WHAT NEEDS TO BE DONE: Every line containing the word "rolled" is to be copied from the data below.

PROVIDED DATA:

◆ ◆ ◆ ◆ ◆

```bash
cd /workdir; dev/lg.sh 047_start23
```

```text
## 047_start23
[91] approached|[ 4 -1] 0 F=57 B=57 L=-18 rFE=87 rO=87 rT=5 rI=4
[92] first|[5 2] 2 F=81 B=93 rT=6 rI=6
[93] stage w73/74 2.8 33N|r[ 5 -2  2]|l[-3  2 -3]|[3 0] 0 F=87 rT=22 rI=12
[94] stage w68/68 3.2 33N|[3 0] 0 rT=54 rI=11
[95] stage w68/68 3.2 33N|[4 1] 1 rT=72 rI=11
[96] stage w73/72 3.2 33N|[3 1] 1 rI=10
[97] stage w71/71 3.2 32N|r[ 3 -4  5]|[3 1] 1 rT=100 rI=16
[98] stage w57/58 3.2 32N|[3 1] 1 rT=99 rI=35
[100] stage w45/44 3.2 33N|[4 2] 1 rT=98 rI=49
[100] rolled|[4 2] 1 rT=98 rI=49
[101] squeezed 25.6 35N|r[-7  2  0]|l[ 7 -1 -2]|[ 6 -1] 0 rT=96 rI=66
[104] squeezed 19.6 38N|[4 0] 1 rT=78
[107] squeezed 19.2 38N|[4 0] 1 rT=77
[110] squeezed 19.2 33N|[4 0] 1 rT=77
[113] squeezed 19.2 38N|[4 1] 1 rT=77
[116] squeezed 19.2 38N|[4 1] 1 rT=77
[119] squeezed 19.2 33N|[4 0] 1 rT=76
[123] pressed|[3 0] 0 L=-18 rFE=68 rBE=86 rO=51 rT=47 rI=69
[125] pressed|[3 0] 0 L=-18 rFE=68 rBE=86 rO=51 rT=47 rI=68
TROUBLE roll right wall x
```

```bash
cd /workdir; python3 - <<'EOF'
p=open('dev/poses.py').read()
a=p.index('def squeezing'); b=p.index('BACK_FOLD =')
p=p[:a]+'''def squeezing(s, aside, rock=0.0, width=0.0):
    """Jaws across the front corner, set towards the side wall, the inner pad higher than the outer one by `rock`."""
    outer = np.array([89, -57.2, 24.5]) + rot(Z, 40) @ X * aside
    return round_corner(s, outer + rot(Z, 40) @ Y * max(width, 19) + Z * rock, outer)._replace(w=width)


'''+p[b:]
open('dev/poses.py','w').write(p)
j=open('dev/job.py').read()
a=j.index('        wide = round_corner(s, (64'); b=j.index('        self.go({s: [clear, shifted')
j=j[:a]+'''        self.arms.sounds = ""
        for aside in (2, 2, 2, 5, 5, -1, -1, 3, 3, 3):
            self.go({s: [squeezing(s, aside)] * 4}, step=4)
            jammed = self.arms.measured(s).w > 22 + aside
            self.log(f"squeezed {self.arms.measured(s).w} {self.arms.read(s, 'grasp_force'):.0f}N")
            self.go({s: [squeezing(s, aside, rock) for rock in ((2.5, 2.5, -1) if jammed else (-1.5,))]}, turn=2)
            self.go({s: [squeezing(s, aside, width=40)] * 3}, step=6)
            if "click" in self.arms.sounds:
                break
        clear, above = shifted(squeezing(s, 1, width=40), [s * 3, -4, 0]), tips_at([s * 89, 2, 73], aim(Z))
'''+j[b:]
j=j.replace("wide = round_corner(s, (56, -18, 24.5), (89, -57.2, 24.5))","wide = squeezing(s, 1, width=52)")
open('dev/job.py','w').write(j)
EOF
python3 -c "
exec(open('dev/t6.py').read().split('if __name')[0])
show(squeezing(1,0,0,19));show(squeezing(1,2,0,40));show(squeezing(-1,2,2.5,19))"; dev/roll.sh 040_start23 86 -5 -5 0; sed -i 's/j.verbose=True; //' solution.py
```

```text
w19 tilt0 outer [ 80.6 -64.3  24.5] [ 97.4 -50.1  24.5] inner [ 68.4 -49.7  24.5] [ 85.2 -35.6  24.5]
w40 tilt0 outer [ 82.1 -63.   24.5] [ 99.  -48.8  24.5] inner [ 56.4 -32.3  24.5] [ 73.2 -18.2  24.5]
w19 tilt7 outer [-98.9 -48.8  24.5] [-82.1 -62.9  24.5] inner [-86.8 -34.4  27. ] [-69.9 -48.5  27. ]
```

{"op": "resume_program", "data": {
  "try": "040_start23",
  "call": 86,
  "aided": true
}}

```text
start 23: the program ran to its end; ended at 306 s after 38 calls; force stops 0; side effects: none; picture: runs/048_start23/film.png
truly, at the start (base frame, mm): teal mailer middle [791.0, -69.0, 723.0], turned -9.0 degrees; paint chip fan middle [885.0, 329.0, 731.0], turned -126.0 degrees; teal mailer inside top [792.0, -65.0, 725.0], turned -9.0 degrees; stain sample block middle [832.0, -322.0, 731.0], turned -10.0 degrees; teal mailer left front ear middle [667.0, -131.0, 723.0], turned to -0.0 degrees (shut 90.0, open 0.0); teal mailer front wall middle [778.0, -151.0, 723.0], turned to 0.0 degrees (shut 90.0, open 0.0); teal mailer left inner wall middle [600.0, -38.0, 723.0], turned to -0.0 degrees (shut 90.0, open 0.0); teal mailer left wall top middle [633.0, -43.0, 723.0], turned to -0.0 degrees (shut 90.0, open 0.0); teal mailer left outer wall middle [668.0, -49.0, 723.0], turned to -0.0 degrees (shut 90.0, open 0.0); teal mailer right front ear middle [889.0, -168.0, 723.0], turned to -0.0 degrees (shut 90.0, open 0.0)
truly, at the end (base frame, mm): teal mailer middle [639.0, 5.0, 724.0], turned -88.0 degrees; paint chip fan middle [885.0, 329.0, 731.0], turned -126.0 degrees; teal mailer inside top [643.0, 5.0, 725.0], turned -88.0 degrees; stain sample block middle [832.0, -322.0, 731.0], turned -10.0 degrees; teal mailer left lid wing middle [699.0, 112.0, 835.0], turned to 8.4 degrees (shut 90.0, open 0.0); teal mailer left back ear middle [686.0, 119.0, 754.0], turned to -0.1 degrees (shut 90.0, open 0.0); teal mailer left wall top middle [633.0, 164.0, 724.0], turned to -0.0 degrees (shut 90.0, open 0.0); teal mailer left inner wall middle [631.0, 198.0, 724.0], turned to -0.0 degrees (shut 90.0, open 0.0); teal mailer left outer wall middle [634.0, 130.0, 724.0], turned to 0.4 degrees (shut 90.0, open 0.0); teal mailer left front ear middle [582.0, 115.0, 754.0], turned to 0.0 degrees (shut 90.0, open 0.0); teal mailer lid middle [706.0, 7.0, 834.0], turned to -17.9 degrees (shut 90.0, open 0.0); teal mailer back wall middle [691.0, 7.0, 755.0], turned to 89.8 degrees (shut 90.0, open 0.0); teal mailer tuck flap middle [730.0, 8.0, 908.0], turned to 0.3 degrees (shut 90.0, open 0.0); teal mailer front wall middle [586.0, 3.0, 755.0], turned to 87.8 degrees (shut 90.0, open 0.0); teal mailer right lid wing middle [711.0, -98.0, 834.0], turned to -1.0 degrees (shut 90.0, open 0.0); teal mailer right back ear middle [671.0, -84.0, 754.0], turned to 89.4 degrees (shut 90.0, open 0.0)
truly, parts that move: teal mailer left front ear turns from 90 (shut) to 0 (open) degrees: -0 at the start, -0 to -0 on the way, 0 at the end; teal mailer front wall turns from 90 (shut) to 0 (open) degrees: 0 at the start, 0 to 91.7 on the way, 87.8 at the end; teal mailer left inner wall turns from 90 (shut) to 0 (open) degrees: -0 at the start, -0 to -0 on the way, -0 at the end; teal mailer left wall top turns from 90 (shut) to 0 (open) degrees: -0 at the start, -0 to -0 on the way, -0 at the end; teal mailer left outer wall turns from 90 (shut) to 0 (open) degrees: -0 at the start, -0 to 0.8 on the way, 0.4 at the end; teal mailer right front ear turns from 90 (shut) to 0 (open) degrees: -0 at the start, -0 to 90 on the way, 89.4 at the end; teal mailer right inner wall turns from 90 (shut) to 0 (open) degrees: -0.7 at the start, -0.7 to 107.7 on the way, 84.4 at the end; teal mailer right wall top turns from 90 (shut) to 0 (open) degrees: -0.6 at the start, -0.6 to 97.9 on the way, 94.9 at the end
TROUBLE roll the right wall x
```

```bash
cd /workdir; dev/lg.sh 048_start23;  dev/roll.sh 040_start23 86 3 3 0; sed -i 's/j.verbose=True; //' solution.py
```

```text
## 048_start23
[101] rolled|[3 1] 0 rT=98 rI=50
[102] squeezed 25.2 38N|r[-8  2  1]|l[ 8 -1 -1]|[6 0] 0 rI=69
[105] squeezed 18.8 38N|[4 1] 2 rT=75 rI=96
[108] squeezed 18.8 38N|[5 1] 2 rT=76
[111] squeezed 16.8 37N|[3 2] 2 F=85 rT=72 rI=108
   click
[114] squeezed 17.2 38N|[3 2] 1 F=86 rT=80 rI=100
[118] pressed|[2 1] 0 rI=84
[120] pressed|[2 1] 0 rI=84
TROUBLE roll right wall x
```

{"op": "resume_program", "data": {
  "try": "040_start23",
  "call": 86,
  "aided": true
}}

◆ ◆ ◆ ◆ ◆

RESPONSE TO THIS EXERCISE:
[100] rolled|[4 2] 1 rT=98 rI=49
[101] rolled|[3 1] 0 rT=98 rI=50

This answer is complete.